Tribune Libre
A quand des formations à la hauteur des enjeux environnementaux et sanitaires ? Par Claire Grolleau, présidente fondatrice de Label Vie
Changement climatique, perte de biodiversité, pénurie des ressources vitales, augmentation des cancers infantiles, épidémie de bronchiolites qui saturent les urgences chaque hiver, manque criant de contact des enfants avec la nature… Quand est-ce que les référentiels de formation initiale vont inclure ces notions dans les formations des professionnels de la petite enfance ?
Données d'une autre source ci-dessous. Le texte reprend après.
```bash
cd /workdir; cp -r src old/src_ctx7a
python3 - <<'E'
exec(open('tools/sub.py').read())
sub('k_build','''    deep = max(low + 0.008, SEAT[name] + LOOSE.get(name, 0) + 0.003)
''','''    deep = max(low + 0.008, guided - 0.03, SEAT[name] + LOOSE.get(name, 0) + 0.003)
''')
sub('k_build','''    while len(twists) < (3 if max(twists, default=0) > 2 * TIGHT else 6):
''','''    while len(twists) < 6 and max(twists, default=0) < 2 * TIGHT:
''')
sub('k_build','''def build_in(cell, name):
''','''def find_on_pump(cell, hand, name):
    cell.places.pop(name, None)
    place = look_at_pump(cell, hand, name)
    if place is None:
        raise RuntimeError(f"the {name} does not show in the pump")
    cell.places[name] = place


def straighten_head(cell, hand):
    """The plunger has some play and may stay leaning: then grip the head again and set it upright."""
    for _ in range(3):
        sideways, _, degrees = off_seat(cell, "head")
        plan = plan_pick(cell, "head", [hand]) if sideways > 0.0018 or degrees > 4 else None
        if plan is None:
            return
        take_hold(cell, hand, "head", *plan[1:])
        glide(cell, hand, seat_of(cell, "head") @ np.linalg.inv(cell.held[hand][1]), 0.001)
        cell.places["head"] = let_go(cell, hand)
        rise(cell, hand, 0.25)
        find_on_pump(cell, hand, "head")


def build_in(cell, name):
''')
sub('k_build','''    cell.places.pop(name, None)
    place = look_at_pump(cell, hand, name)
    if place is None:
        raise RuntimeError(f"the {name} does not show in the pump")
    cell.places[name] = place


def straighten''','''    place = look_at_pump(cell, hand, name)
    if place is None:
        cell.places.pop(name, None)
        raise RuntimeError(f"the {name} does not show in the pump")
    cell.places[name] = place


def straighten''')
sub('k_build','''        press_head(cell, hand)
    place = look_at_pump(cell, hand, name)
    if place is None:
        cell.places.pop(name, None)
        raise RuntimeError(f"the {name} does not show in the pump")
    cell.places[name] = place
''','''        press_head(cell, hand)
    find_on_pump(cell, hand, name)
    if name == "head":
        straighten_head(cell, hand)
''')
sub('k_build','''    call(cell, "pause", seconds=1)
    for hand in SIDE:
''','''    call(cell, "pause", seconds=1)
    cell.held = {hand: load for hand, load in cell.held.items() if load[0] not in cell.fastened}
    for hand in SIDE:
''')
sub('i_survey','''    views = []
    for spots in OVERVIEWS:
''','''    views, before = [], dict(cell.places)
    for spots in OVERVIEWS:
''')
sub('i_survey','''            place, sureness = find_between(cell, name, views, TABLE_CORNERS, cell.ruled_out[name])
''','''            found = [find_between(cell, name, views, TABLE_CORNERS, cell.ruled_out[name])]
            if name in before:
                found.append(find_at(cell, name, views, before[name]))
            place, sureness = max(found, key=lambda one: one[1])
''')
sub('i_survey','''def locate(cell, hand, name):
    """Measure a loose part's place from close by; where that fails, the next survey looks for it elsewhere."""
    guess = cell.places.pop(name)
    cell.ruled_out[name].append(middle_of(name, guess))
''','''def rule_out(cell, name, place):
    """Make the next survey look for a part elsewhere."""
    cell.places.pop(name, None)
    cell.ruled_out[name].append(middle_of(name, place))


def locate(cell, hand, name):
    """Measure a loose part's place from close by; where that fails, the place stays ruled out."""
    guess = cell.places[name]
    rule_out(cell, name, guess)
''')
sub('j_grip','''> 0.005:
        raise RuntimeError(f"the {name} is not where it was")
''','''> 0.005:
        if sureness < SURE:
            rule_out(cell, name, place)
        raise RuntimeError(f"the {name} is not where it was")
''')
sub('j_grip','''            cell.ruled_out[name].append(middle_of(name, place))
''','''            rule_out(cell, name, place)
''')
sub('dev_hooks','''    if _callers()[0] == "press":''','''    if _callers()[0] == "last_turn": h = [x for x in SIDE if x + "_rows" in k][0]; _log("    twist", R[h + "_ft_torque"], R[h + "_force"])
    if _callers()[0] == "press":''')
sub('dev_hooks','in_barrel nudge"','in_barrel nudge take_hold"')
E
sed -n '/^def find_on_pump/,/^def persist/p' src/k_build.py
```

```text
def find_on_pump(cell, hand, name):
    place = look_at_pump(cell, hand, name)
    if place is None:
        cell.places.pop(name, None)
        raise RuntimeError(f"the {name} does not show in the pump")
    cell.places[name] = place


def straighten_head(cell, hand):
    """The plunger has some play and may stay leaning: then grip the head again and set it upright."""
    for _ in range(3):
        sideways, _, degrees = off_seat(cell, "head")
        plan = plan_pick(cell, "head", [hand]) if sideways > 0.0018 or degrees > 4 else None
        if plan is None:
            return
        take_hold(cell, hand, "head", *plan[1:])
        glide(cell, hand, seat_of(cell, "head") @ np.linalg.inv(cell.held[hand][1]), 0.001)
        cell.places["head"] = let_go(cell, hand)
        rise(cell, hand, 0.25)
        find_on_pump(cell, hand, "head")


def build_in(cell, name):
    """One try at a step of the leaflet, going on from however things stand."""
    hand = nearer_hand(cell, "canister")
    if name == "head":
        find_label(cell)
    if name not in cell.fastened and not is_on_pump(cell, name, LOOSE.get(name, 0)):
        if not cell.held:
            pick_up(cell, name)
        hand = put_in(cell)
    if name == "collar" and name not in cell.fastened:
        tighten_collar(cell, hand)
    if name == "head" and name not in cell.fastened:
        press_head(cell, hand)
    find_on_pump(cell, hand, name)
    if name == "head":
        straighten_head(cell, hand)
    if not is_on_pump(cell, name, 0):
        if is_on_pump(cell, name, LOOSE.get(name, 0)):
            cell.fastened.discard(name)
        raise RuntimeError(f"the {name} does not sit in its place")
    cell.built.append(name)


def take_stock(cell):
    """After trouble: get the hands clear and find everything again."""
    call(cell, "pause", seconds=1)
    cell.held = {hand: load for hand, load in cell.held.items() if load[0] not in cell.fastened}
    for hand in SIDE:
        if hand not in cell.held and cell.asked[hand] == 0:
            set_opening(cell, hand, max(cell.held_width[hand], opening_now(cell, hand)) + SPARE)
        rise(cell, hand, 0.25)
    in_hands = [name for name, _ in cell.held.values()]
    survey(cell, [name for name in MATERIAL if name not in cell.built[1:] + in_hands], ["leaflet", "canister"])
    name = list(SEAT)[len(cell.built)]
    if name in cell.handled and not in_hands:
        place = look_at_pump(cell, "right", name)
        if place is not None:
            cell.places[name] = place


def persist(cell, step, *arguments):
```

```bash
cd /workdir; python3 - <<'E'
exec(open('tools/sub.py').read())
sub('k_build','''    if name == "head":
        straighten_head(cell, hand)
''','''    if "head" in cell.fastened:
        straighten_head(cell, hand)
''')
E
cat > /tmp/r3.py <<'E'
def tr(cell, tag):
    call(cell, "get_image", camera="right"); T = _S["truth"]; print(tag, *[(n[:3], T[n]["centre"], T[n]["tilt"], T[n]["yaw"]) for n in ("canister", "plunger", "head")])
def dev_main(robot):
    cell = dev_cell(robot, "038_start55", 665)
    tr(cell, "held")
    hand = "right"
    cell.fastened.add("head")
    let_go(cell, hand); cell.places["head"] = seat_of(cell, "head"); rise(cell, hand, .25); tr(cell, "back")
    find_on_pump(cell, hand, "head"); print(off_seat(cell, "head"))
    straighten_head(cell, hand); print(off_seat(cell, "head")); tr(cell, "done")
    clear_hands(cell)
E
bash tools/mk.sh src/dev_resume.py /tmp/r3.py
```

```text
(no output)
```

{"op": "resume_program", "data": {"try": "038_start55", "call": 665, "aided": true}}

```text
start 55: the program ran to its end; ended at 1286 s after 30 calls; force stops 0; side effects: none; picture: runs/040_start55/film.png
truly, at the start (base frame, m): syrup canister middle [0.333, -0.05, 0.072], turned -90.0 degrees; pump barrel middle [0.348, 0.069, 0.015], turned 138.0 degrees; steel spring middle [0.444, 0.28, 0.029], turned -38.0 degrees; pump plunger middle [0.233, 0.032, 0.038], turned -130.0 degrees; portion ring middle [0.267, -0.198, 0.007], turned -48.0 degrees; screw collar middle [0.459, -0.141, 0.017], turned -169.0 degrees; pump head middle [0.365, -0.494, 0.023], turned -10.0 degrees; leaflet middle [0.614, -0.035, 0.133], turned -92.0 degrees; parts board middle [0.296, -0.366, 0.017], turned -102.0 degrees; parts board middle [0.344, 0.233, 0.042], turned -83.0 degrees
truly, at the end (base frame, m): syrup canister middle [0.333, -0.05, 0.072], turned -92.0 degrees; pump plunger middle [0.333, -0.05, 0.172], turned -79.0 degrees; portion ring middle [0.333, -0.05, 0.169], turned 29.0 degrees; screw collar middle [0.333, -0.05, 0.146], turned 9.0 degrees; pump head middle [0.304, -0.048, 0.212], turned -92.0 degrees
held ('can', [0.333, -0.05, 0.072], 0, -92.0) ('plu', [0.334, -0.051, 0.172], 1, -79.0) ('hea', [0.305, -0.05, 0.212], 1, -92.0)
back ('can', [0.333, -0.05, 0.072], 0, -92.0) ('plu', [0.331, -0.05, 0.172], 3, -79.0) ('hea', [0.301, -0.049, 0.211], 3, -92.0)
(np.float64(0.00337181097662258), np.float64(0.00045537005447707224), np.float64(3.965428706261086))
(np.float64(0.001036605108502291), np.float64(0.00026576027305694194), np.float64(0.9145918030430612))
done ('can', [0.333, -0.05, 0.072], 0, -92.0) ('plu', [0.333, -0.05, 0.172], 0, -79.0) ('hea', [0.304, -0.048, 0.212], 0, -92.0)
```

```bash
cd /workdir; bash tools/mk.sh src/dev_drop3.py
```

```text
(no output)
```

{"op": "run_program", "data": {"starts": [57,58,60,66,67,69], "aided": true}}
Nous étions le 17 septembre à la Rentrée des Pros de la petite enfance au ministère du Travail, de la Santé, des Solidarités et des Familles. Parmi les grands défis abordés lors de cette journée : la formation initiale et continue des professionnels de la petite enfance. Il est malheureux de constater que les questions de santé environnementale, de préservation des ressources et de maîtrise des pollutions ne sont presque pas abordées dans les référentiels des formations reconnues pour travailler auprès des jeunes enfants. C’est dommage et nous le savions déjà. Mais quand on parle en 2025 de ce qu’il faudrait mettre en œuvre pour améliorer les formations initiales dans la petite enfance, personne n’aborde la question de l’écologie. Personne ne fait le lien entre ces dimensions et les besoins du jeune enfant : son besoin de vivre dans un environnement sain, d’être au contact de la nature sans essuyer les craintes des adultes, de vivre dans un lieu de vie qui respecte les ressources dont il va avoir besoin pour le reste de sa vie… Ces besoins primordiaux ne sont même pas évoqués.
Amis acteurs de la petite enfance, politiques, administration, pédagogues, psychologues, sociologues… Il est temps de se réveiller ! Le jeune enfant qui est accueilli chaque jour dans les EAJE ou chez des assistantes maternelles a un besoin vital qu’on le protège des polluants qui inondent nos vies quotidiennes : dans l’air qu’il respire, l’eau qu’il boit, la nourriture qu’il ingère, les jouets qu’il utilise, sur les surfaces qu’il touche et lèche. Le jeune enfant est fragile psychiquement, mais aussi métaboliquement et physiologiquement. Le jeune enfant n’est pas qu’un « être social », il est aussi un organisme très sensible qu’il faut préserver chimiquement parlant. Ce doit être dans les priorités des professionnels qui en prennent soin tous les jours.
Le jeune enfant a un besoin vital que les adultes qui vont l’accompagner durant les 3 premières années de sa vie soient compétents sur la soutenabilité de notre vie sur terre, qu’ils sachent comment préserver les ressources qui lui seront indispensables quand il sera un jeune adulte. Les professionnels de la petite enfance doivent aussi savoir comment préparer le petit d’homme à l’avenir que nous lui avons concocté sur terre et qu’il soit préparé à vivre avec une eau plus précieuse, des sols abimés, une nature en souffrance, des déchets envahissants… Non pas en lui transférant leurs angoisses, mais en lui donnant des clés concrètes pour vivre mieux dans des conditions plus contraignantes : respecter le vivant, économiser les ressources, manger autrement, réduire ses déchets, réutiliser les objets…
Chez Label Vie depuis 20 ans, nous observons que ces sujets mobilisent les professionnels de terrain toute formation confondue. Ils font face collectivement les crises environnementales et en font une force, un objectif qui fédère.
Alors que les filières de la petite enfance subissent un désamour de la part des jeunes :
• Il est probable que nourrir les formations diplômantes d’une approche plus durable, plus ancrée dans l’époque soit facteur d’attractivité pour les générations en train de s’engager dans la vie professionnelle.
• Il est certain que donner les outils à des étudiants pour opérer la transition écologique dans leur métier renforcera leurs motivations pour accompagner les enfants dans un futur qui les inquiète.
• Il est indispensable de tenir compte des contraintes environnementales qui existent au 21e siècle dans les métiers du soin. Cette prise en compte deviendra un vrai levier d’engagement et non une épine dans le pied des écoles et des employeurs.
Nous appelons donc à renforcer les formations initiales prioritairement sur ces sujets. Et en attendant que les référentiels soient revus, espérons que les formations continues pourront soutenir la poursuite de l’engagement essentiel de la petite enfance dans la transition écologique.